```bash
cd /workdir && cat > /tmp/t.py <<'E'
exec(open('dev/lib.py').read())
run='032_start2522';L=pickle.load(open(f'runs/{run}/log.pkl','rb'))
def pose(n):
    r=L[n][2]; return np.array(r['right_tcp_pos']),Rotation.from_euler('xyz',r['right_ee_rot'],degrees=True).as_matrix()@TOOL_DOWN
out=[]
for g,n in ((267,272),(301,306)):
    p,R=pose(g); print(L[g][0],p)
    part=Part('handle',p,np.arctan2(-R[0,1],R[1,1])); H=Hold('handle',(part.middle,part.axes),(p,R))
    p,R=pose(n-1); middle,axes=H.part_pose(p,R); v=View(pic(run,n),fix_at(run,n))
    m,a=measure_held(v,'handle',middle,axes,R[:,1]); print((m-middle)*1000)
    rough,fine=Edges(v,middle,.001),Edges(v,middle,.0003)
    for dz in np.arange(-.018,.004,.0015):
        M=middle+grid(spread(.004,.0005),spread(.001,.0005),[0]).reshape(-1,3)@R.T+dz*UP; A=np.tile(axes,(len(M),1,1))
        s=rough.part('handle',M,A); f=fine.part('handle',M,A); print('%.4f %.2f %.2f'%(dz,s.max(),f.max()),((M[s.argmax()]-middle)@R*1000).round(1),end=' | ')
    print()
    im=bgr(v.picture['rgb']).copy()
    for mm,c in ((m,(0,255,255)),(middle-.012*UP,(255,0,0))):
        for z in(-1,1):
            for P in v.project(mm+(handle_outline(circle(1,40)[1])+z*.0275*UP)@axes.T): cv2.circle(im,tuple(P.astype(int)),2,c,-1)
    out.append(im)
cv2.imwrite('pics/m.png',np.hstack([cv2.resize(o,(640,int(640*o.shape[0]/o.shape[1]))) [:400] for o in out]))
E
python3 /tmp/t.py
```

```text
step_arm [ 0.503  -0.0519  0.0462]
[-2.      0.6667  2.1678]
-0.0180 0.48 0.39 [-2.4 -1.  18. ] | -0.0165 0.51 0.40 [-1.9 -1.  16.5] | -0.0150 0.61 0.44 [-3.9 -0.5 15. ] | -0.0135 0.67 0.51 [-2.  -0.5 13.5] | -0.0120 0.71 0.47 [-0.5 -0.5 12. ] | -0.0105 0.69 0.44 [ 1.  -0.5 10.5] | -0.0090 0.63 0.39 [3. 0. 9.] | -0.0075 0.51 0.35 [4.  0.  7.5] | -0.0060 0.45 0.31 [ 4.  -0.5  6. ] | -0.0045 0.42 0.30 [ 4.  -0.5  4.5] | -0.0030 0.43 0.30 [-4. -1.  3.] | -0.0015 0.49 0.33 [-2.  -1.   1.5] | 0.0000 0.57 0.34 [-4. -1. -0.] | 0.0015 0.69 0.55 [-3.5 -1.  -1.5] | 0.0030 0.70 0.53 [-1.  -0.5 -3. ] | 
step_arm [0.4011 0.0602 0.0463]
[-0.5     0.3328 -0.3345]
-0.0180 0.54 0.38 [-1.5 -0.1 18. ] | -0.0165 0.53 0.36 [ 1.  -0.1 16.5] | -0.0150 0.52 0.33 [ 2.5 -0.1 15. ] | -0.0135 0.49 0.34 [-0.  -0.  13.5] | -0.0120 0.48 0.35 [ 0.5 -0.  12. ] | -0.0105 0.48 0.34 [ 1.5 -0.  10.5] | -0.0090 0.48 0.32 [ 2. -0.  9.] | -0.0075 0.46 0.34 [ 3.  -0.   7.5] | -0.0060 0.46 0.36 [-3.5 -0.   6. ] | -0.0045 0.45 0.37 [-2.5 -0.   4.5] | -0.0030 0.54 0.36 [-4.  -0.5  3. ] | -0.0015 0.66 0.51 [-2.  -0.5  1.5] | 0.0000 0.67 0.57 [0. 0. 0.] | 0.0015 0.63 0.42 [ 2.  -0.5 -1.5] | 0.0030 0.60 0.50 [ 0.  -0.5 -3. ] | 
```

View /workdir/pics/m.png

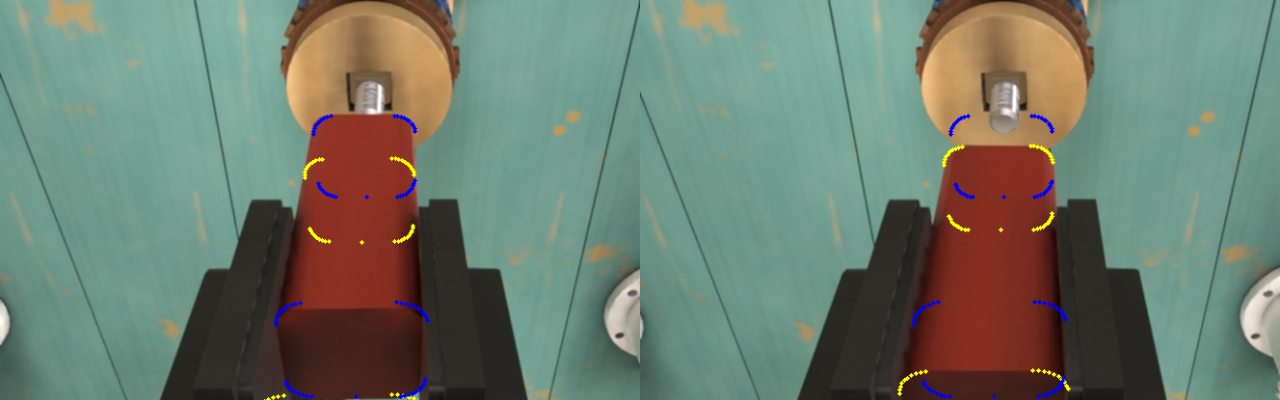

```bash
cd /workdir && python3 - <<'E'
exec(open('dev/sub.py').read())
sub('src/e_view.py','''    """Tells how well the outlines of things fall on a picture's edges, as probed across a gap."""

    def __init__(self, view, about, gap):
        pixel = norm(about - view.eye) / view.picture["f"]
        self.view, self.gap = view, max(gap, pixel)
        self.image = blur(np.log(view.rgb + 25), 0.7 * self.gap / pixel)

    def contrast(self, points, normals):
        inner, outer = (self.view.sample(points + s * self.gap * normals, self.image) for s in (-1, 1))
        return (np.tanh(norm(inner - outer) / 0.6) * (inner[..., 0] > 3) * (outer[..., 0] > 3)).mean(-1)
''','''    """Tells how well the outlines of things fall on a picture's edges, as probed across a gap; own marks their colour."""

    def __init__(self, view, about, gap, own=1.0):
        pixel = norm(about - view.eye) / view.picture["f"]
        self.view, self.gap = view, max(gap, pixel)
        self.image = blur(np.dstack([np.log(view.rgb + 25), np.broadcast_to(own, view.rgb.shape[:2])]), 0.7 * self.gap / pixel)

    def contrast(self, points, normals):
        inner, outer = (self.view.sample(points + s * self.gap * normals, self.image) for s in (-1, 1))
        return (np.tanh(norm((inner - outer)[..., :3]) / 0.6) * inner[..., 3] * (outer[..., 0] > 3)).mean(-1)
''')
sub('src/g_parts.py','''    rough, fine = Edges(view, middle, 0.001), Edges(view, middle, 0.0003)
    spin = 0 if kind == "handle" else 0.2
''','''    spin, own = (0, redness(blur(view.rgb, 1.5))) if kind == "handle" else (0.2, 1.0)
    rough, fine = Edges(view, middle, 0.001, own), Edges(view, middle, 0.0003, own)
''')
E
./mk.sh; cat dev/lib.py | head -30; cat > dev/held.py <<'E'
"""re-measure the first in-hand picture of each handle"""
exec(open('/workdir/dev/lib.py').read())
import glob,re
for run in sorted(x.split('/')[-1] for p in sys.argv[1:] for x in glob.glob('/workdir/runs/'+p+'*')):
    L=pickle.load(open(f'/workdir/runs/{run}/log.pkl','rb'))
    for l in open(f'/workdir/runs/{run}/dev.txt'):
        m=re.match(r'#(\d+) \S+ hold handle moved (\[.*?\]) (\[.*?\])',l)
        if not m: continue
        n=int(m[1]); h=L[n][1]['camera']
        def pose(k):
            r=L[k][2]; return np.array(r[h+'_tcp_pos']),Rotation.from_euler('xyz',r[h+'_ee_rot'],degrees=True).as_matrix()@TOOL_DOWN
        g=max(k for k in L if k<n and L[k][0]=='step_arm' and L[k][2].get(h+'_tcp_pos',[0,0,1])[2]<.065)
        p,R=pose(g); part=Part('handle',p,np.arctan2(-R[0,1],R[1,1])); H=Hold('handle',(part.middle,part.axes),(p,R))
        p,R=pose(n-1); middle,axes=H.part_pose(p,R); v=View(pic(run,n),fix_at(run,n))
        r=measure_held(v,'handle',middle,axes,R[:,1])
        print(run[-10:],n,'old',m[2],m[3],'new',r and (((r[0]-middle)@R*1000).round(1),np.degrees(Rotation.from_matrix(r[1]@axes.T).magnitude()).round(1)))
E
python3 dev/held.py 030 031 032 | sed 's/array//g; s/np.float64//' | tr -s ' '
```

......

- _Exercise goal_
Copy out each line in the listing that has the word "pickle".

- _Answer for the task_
run='032_start2522';L=pickle.load(open(f'runs/{run}/log.pkl','rb'))
    L=pickle.load(open(f'/workdir/runs/{run}/log.pkl','rb'))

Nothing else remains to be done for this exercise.